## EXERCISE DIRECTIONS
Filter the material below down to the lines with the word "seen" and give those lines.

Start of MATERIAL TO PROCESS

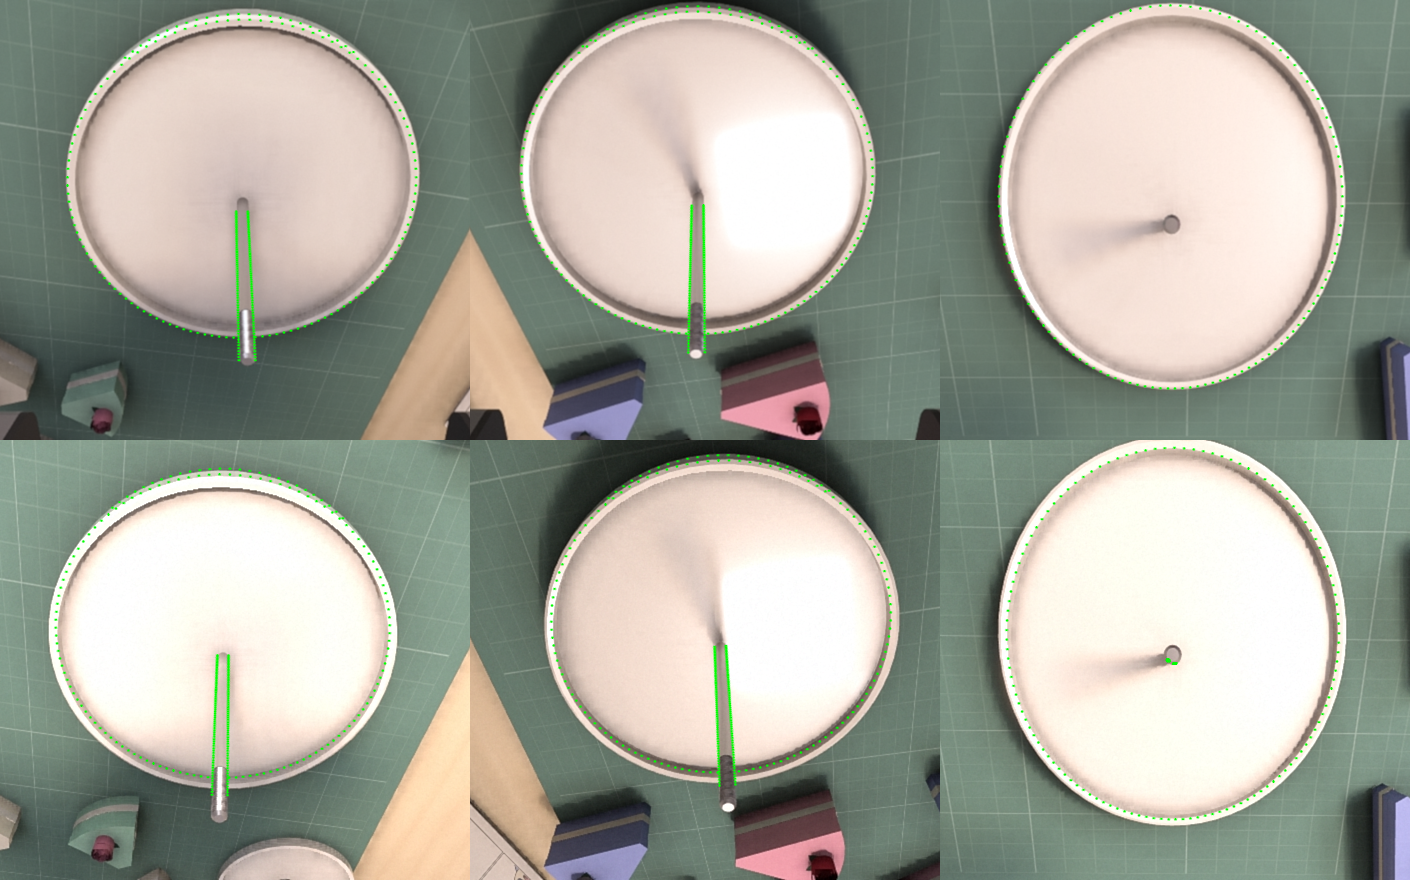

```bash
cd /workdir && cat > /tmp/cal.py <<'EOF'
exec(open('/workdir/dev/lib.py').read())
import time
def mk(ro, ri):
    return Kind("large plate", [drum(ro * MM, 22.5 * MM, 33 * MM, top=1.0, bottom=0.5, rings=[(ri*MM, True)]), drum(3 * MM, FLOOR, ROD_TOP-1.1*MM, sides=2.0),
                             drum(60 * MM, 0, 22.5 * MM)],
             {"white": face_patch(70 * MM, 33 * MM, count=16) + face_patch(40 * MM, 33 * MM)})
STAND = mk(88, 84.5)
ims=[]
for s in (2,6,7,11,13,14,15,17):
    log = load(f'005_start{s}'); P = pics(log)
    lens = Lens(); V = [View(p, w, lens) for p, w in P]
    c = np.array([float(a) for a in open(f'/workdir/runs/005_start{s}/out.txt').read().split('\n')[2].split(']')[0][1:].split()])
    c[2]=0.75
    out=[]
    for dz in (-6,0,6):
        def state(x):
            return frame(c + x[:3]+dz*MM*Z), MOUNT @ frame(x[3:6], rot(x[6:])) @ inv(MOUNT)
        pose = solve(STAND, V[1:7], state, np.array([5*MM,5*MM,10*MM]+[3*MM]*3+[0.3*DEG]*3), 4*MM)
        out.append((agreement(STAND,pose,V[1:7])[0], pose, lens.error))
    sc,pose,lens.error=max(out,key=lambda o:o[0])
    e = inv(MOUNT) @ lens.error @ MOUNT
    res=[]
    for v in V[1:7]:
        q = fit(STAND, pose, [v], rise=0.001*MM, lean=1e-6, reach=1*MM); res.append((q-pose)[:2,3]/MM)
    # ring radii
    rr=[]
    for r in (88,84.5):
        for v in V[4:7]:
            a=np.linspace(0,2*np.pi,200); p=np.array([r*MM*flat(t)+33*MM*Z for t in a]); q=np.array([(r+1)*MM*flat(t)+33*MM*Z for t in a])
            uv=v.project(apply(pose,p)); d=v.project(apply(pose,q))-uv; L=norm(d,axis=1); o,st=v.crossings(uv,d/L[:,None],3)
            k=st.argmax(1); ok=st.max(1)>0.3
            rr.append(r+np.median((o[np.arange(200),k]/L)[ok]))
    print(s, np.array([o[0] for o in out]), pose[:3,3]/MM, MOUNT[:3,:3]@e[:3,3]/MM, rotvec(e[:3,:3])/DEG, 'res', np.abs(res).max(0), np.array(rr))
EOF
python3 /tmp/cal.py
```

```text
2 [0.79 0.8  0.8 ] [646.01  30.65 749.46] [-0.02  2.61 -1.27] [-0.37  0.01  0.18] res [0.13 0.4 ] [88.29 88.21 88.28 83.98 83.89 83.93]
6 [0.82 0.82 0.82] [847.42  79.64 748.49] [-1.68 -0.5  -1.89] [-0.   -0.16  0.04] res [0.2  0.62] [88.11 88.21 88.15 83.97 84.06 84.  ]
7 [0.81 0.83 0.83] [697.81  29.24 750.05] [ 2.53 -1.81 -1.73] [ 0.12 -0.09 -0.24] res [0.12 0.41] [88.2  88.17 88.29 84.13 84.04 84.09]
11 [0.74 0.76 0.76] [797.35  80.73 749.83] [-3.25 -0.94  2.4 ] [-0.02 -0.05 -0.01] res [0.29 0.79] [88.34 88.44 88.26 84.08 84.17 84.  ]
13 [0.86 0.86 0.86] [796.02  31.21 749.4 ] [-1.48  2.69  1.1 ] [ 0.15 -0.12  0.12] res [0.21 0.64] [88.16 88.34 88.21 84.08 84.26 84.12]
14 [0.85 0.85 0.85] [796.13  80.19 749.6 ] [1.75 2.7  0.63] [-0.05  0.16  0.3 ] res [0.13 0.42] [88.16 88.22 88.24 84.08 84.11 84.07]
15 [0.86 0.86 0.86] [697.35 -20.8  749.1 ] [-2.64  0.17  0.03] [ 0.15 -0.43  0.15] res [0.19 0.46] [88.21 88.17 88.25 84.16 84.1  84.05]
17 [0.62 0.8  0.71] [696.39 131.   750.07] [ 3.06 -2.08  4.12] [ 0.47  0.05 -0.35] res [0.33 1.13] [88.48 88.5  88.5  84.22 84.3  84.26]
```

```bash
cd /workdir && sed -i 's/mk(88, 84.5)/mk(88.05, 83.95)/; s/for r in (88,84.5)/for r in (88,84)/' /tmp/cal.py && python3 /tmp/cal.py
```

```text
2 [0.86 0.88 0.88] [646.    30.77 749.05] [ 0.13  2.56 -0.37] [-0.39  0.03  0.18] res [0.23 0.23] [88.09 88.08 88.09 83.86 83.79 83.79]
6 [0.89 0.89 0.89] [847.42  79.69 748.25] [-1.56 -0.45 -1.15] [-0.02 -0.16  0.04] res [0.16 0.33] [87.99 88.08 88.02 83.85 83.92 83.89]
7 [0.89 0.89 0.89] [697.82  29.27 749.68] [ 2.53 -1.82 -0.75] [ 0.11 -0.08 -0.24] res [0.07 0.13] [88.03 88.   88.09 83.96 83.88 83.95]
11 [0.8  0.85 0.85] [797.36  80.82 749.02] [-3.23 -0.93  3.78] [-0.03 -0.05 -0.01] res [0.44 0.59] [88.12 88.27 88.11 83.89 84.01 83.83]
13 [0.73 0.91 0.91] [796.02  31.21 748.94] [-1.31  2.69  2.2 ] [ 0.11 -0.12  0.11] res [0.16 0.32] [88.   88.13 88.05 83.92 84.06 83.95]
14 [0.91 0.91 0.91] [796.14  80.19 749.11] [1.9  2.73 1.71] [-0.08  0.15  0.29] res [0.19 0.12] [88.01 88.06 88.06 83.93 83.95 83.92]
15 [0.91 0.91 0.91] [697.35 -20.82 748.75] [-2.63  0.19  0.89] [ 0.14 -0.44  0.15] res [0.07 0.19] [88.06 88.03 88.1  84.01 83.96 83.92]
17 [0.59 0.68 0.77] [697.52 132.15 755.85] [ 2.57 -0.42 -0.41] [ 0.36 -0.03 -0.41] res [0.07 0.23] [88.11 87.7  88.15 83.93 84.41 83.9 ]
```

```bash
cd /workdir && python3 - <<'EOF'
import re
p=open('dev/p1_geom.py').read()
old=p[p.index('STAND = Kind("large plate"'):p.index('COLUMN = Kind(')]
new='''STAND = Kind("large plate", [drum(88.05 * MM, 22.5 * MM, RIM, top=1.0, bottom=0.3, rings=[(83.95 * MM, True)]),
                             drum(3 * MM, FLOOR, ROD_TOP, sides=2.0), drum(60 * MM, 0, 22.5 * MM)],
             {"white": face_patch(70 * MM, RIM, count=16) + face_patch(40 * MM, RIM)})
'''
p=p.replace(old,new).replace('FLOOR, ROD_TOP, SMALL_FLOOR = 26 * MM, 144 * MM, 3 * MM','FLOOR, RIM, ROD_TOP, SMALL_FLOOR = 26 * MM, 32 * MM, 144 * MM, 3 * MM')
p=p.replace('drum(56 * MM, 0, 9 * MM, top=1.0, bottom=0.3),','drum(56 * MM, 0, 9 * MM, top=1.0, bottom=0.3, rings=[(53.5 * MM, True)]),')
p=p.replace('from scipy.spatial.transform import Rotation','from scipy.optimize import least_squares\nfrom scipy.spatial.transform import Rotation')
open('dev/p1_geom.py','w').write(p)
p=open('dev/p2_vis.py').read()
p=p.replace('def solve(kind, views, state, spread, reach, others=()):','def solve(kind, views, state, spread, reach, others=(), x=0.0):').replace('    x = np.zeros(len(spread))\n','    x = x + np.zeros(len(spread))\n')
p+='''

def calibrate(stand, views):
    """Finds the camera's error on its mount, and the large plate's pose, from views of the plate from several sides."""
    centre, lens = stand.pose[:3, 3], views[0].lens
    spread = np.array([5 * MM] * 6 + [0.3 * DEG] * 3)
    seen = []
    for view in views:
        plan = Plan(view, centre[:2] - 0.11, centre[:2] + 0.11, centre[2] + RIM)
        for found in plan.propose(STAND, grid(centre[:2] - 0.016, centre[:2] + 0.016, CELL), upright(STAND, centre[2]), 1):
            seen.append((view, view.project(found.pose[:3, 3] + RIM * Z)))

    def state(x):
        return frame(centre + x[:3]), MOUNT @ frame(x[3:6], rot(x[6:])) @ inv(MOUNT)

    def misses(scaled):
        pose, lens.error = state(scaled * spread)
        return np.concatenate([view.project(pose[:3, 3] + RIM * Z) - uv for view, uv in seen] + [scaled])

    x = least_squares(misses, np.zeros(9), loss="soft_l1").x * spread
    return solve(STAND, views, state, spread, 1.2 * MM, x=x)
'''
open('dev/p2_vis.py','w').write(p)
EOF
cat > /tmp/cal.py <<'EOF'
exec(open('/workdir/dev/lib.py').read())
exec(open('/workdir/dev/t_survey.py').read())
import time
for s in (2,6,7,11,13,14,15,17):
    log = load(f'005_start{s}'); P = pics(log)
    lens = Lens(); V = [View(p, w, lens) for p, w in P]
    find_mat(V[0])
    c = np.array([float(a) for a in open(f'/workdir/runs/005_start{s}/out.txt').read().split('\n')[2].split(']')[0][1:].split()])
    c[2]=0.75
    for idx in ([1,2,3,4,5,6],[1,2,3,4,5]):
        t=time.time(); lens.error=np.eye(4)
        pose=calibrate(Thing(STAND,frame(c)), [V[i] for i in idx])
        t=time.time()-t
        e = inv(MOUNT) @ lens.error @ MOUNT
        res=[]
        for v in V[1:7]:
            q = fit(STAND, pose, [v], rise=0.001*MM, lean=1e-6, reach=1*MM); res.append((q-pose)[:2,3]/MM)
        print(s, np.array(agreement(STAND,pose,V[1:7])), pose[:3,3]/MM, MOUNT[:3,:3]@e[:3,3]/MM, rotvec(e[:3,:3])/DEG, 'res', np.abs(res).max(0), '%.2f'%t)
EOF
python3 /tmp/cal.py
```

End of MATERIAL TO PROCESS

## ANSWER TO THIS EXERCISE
    seen = []
            seen.append((view, view.project(found.pose[:3, 3] + RIM * Z)))
        return np.concatenate([view.project(pose[:3, 3] + RIM * Z) - uv for view, uv in seen] + [scaled])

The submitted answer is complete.